Her father, a power generator engineer of Puerto Rican descent, mostly raised Billionaire and her siblings. She speaks proudly of how hard he's worked to support them and her career — in spite of other familial tragedies that included a mother wracked by substance abuse and a brother who committed suicide.

Billionaire started rapping in high school at Long Beach Poly; her first performance was at a lunchtime pep rally. When asked what she was like during those years, she replies with a mischievous laugh: “Bad. … I used to hang around with the gangsters, party and smoke weed … but I also had a 4.0 grade point average.”

Between the color ink sleeves, lip ring and long eyelashes, she could be the heroine of The LOX's “Ryde or Die, Bitch” or Apache's “Gangsta Bitch.” But she also has a softer side: She loves classical music and the color pink, and has tattoos of flowers and cartoon kittens — which somewhat balance out the gun tatted on her neck.

As lacerating as “#RNS” can be, it doesn't demonize men but merely vents frustrations and chronicles her quest for someone willing to “meet me halfway.”

“My Hello Kitty side is girly, softer and more emotional,” Billionaire says. “The gangsta comes in because I can also be a thugged-out tomboy. I like to run and compete with the boys.”

Her foray into the rap world hasn't been without its share of struggles. A boyfriend with whom she lived in her late teens grew so jealous of her that he began demanding to accompany her to every studio session and professional obligation. The relationship eventually turned physically and emotionally abusive.

“It got so bad that all my hair fell out due to stress,” Billionaire says. “I was literally bald and looked like a chemo patient. But I learned that I can't let anyone stop me from chasing my dreams.”

Following the dissolution of that poisonous relationship, she redoubled her focus on music. Things started to build after she released her first video, 2011's “You Ain't No Barbie.” Soon after, she joined the crew of New York Bad Boy–signed rapper Red Café. But promises of a recording budget and label deal failed to come to fruition, and the pair parted amicably.

Around the same time, she released her debut mixtape, Gangsta Hello Kitty, hosted by Power 106's influential DJ Carisma and featuring contributions from Compton rapper Problem and renowned local producer Terrace Martin.
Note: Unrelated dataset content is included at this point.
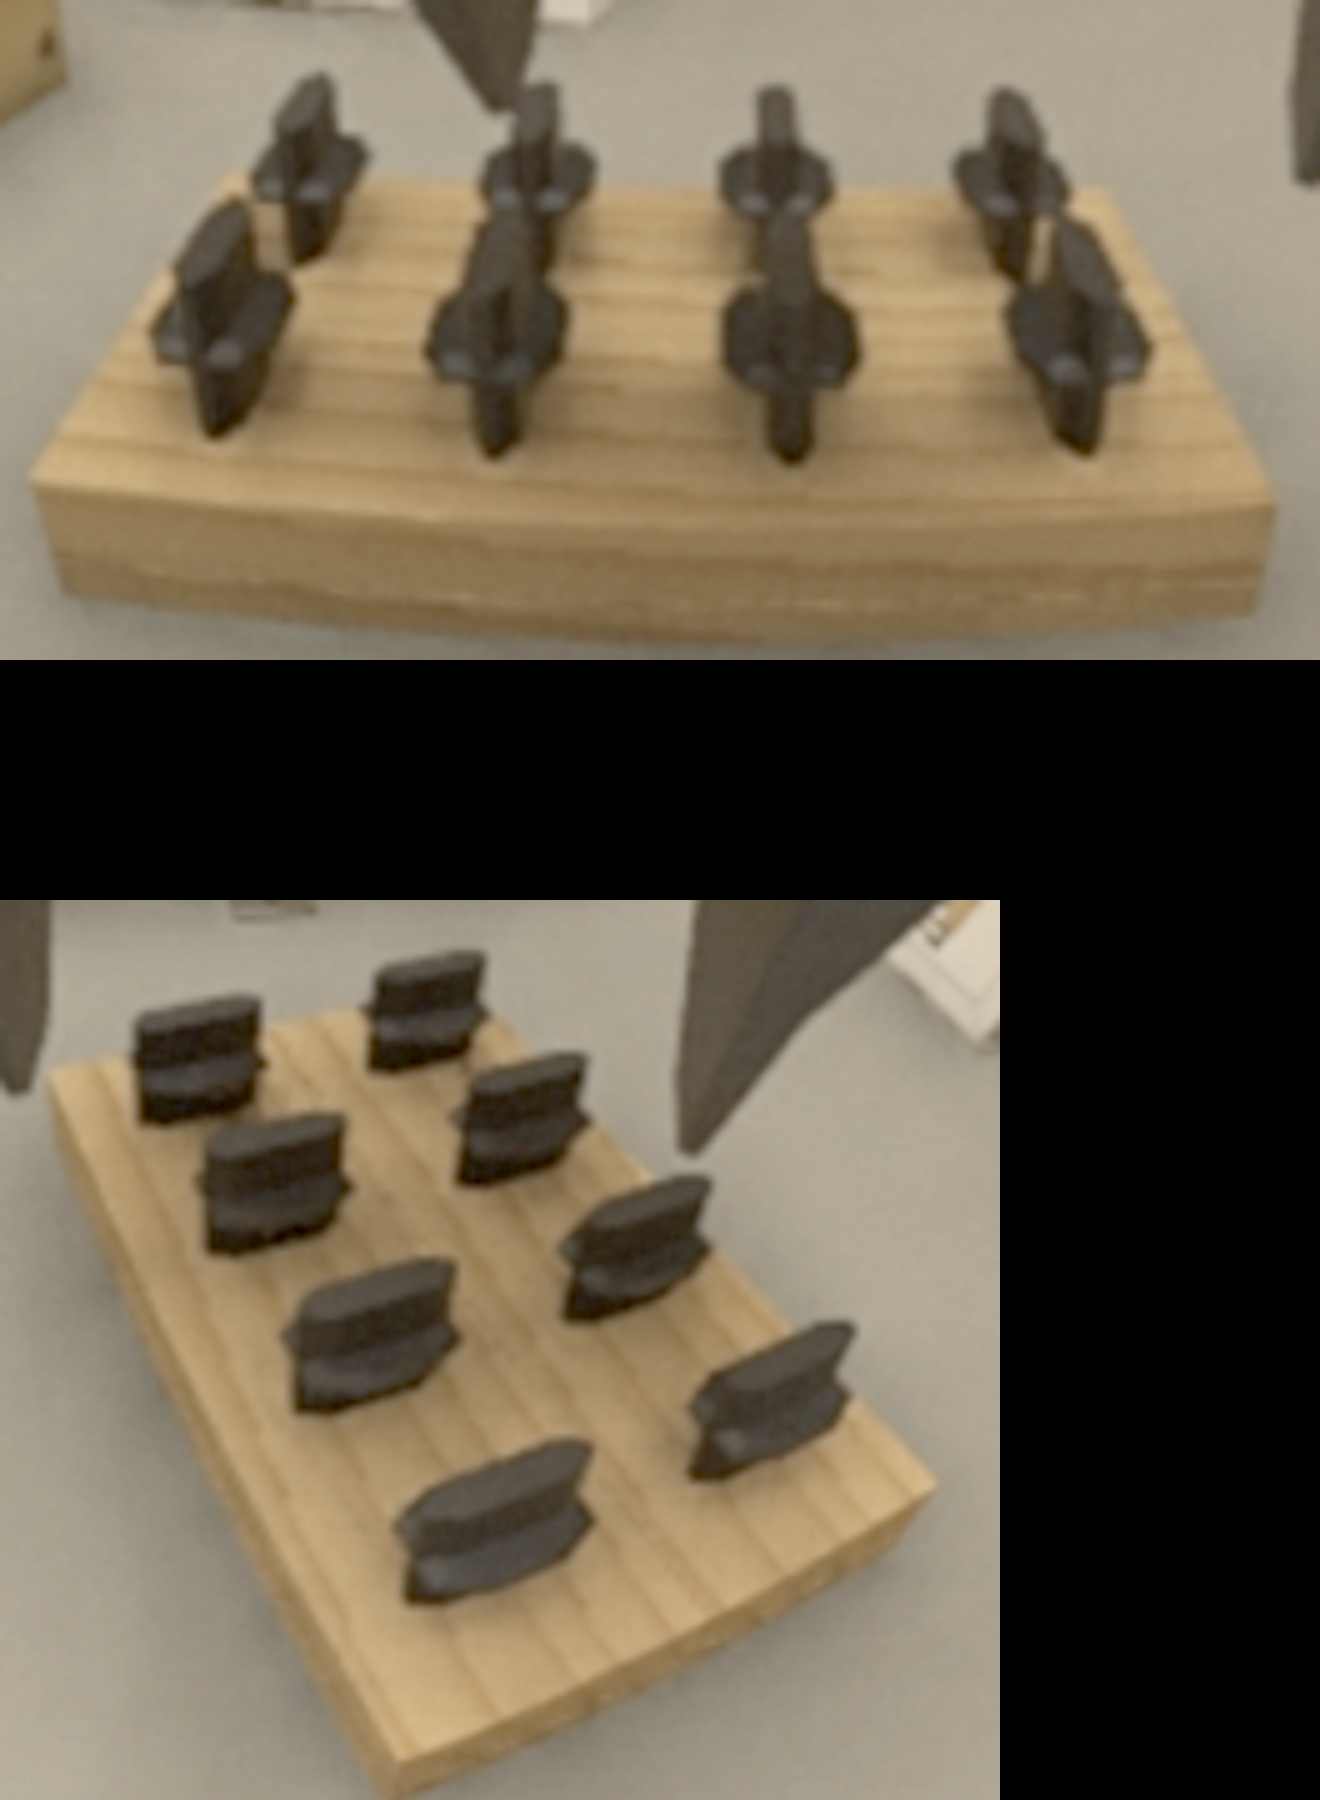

“She's definitely a hustler, can really spit, and her music has that West Coast slap to it,” Carisma says. “We don't have a big female rapper in the West and it's refreshing to hear that point of view. It's the kind of thing that women can bump in our cars.”

Billionaire's emergence comes as a welcome antidote to the near-monopoly that male rappers have had over the last few years. While the jerkin' years at the tail end of the last decade witnessed ephemeral runs from Pink Dollaz, The Bangz and Asia Lynn, the “ratchet era” has mostly featured songs that are misogynist at best and Henry VIII–like at their worst.

Over the last several months, the imbalance is starting to be redressed. Billionaire's “#RNS” might be the fiercest, but songs from the DJ Mustard–affiliated Cocc Pistol Cree, Cam & Chyna (formerly of Pink Dollaz) and Ill Camille herald a resurgence of L.A. female rappers rarely seen since the mid-'90s heyday of Yo-Yo and Lady of Rage.

As for Billionaire's next move, she's finalizing the release of Bonny vs. Clyde, an EP expected to drop sometime in the next few months. There's also a forthcoming remix of “#RNS” with a major West Coast rapper, whose name she declines to divulge.

“The new EP is going up against all the dudes. It's basically me saying I'm here and I'm raw as fuck and I don't care what people have to say or what they think,” Billionaire says.

“Being a female in this industry is crazy. You'll be in the studio with dudes and sometimes they don't even know who I am. … They're just, like, 'Oh, who's this groupie bitch.' Then I get up on the mic and I prove myself every single time.”

Bonny Billionaire opens for Problem at the Observatory in Santa Ana on Sunday, Sept. 28.